You bought ten acres in the mountains and set up a massive, beautiful, 30-foot permanent yurt. It has a wood stove, running water, and a reinforced lattice frame. It’s off-grid perfection. Then, a severe winter storm hits. Four feet of wet, heavy snow accumulates on the roof. The central compression ring snaps, the canvas tears open, and the entire structure collapses, destroying everything inside.
You call your insurance agent to file a total loss claim. But you quickly discover that mainstream insurance companies view your dream home the same way they view a camping tent left out in the rain.
The Brutal Truth: Why Standard Policies Deny This Claim
You will almost never get a standard HO-3 Homeowners Policy for a yurt. Insurance companies rely on standardized actuarial data based on stick-built (wood frame) or masonry homes. Yurts are classified as Non-Standard Construction or “Soft-Sided Structures.”
The carrier will deny coverage based on the Wind and Snow Load Exclusions.
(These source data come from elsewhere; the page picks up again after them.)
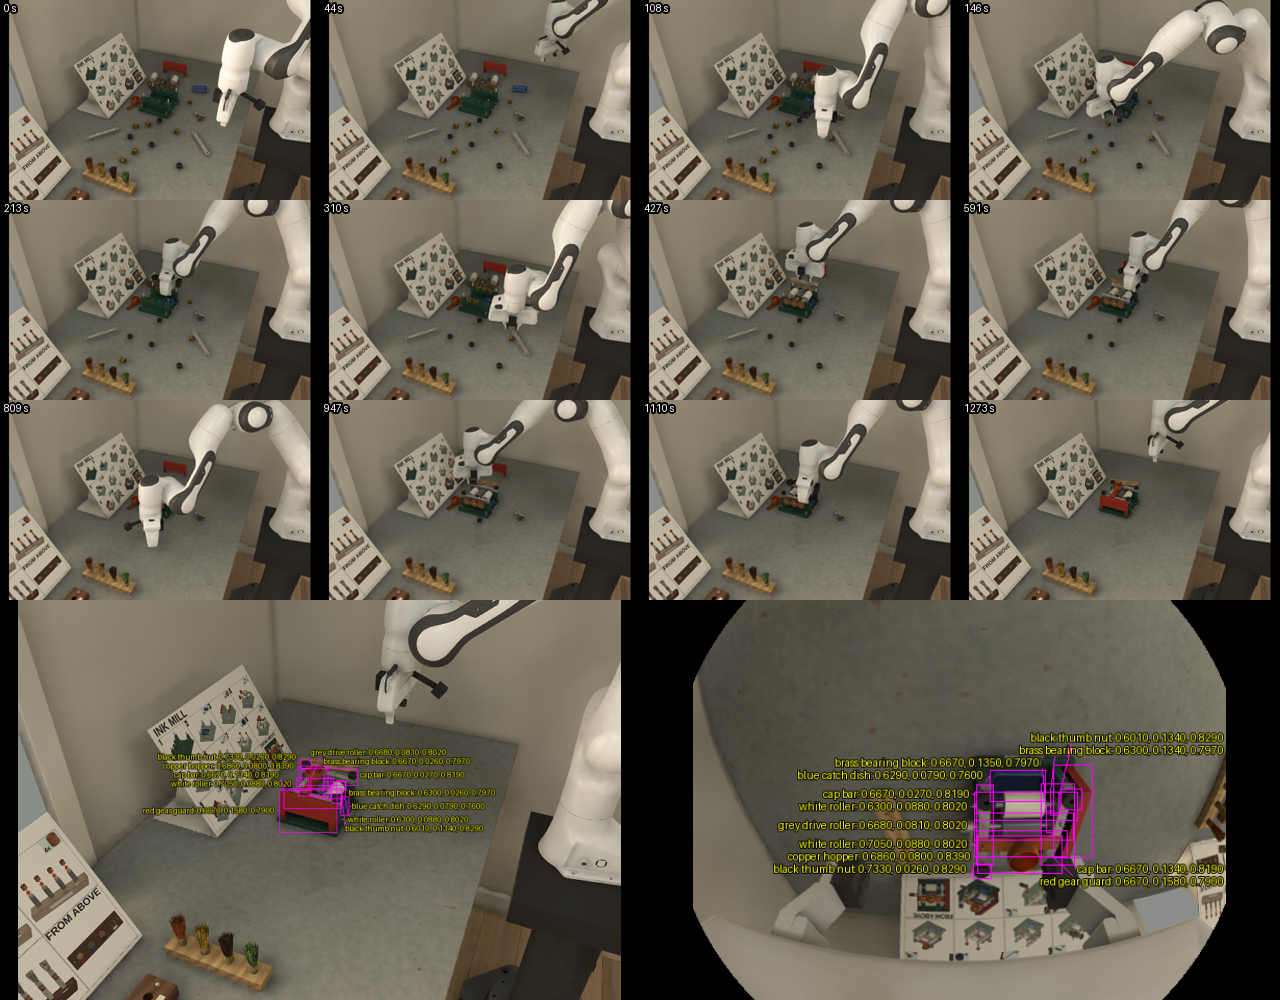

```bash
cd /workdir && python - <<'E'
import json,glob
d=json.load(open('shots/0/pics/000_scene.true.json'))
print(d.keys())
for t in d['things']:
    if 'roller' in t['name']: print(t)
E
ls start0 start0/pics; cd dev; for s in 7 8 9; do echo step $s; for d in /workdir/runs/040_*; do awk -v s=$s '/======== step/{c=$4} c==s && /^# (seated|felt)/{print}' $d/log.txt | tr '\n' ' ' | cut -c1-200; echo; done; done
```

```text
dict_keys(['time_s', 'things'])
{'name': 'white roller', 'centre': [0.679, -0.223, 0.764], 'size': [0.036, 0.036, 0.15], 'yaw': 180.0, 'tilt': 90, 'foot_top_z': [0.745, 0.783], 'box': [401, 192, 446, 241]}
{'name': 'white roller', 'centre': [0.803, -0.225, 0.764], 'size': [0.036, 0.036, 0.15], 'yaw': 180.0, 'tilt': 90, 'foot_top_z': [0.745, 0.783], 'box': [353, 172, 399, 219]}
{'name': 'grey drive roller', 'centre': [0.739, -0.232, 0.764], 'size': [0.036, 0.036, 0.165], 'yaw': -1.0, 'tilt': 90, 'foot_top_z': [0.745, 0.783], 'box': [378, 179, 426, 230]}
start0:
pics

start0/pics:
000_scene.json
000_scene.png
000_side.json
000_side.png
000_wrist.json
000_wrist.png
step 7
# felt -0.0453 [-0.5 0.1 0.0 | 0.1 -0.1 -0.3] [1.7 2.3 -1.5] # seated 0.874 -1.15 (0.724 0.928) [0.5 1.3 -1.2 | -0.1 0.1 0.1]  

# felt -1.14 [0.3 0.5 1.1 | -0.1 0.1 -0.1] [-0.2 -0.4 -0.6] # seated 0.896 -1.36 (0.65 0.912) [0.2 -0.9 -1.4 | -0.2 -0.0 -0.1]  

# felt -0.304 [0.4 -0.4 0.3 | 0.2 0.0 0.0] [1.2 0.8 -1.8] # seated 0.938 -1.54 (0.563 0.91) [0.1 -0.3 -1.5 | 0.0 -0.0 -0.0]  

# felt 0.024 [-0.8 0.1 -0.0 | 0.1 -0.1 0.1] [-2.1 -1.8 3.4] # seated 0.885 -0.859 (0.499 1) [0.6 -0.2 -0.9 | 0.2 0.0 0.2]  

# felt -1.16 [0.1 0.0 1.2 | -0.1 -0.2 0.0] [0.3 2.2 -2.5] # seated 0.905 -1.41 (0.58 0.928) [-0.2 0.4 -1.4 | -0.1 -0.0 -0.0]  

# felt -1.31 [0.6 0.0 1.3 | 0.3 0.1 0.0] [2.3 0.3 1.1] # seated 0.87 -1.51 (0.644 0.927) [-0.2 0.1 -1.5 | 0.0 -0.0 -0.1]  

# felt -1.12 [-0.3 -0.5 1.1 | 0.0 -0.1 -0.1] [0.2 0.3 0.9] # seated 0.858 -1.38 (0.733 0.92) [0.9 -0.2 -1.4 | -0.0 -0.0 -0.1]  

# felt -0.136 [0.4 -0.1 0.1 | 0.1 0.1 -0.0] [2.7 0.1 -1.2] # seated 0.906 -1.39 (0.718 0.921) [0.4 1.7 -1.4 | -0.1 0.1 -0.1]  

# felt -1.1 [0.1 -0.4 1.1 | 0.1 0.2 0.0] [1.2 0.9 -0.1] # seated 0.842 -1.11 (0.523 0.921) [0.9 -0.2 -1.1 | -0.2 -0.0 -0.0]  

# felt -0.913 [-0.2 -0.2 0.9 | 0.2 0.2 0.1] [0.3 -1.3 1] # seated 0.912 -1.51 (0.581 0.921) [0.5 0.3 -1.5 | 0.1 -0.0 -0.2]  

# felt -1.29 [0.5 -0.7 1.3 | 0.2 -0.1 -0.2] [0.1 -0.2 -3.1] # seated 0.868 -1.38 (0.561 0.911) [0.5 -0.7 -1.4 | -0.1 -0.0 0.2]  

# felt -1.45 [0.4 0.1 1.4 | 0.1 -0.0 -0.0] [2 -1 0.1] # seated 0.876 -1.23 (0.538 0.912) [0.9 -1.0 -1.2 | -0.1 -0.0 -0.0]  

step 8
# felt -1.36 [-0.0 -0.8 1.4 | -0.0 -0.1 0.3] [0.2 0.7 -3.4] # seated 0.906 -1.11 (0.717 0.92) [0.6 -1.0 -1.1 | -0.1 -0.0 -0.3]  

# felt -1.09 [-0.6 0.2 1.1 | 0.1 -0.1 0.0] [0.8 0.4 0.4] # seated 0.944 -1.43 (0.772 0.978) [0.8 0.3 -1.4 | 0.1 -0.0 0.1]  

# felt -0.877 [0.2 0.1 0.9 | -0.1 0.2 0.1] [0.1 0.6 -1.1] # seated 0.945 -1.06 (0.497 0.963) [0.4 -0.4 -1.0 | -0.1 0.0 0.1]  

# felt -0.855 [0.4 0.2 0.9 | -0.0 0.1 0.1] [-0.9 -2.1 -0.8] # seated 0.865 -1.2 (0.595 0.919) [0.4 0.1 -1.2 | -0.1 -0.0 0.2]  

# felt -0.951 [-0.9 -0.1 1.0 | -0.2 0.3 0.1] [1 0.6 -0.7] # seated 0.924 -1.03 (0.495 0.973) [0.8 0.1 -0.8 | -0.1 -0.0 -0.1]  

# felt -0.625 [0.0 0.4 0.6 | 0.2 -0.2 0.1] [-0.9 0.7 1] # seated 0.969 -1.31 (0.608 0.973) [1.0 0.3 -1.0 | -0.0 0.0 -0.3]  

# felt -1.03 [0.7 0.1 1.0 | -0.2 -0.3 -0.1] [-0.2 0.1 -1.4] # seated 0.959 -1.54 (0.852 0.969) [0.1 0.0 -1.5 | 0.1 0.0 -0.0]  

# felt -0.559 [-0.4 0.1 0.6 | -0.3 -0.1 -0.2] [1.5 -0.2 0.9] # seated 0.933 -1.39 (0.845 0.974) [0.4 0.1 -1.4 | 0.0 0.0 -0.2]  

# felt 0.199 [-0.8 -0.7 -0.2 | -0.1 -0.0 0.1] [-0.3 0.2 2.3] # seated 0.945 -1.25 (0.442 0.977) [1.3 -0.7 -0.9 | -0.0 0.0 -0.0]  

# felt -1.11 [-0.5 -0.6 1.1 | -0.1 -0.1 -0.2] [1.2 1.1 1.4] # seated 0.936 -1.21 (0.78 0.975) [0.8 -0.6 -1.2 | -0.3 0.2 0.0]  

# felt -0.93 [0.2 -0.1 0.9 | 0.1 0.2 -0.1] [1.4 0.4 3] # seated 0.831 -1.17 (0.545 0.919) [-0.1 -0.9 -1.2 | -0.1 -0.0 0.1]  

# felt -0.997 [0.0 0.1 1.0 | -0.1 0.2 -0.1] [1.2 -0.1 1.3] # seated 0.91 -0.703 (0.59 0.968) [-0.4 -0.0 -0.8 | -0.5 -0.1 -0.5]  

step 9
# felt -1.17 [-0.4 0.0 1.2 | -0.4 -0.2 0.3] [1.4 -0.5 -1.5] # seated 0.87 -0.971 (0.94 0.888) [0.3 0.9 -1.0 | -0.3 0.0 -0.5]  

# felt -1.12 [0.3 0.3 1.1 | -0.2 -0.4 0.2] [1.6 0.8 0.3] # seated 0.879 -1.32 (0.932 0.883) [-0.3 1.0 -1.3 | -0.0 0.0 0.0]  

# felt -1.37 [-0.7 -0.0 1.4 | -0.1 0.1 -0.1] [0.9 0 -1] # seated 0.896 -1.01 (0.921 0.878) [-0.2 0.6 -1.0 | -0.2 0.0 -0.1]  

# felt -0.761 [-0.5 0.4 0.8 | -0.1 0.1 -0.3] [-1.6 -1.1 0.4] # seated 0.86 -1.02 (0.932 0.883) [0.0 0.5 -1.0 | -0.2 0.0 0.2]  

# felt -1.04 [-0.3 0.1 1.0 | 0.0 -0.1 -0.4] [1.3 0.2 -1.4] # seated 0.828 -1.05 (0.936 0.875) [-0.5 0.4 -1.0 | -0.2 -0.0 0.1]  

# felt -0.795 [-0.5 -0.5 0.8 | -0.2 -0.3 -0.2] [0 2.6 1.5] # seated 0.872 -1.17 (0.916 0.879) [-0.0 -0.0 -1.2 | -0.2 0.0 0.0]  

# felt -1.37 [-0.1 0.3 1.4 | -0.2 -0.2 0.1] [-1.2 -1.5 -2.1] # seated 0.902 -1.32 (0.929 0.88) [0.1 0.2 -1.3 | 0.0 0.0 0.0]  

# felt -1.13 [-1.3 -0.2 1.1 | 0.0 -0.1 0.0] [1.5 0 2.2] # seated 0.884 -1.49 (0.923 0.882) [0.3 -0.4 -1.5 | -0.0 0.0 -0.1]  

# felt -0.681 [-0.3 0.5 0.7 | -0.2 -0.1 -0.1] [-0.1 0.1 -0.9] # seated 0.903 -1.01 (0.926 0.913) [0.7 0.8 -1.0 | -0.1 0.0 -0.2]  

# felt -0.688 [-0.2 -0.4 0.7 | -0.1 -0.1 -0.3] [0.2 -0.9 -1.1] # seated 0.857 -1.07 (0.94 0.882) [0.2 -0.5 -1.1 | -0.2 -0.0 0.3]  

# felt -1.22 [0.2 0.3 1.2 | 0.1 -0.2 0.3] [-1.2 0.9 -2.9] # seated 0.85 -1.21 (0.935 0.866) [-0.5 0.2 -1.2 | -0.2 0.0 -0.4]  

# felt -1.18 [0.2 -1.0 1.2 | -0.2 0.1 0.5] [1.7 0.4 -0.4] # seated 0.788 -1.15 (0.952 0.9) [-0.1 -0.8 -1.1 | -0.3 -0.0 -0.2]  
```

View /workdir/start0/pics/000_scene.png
Standard policies require a dwelling to meet specific local building codes for structural integrity against weather perils. Canvas, vinyl, and lattice cannot meet the wind uplift or snow load ratings required by mainstream underwriters.
Furthermore, because you likely heat it with a wood stove, you trigger the Solid Fuel Heating Exclusion. Without central heating, and with a soft-sided wall near a fire source, standard carriers consider the fire risk practically uninsurable.
How to Actually Protect Yourself (The Fix)
You have to look outside the mainstream insurance market (State Farm, Geico, etc.) to insure a permanent soft-sided structure.
- Seek Out Surplus Lines Carriers: You need a broker who has access to the Excess and Surplus (E&S) Market. Carriers like Lloyd’s of London write policies for non-standard, unique, or high-risk properties that admitted carriers won’t touch.
- Obtain Specialized Engineering Certifications: If you want any chance of wind or snow coverage, you must buy a yurt from a manufacturer that provides engineered snow-load and wind-load certificates. Hand these directly to your broker.
- Get a “Fire Dwelling” Policy (DP-1): If you can’t get comprehensive coverage, you may have to settle for a basic DP-1 Policy. Be warned: this is “Named Peril” only and pays out on Actual Cash Value (ACV), meaning they will deduct depreciation before writing you a check for the destroyed canvas.
The Claims Adjuster’s Secret
If your yurt burns down and you actually manage to get a policy, I am going to ask for a copy of the municipality’s Certificate of Occupancy (CO). Many yurt owners build off-grid without pulling permits because yurts exist in a legal gray area. If your policy required the structure to be legally habitable and you never got a CO, the claim is instantly denied due to illegal/unpermitted construction.
The Verdict (TL;DR)
The Risk Level: Extremely High (Soft-sided structures are sitting ducks for weather perils). The Solution: Use an independent broker to access the E&S market and provide engineered wind/snow load certificates. Estimated Cost: 2x to 4x the cost of standard homeowners insurance, often with strict ACV limits.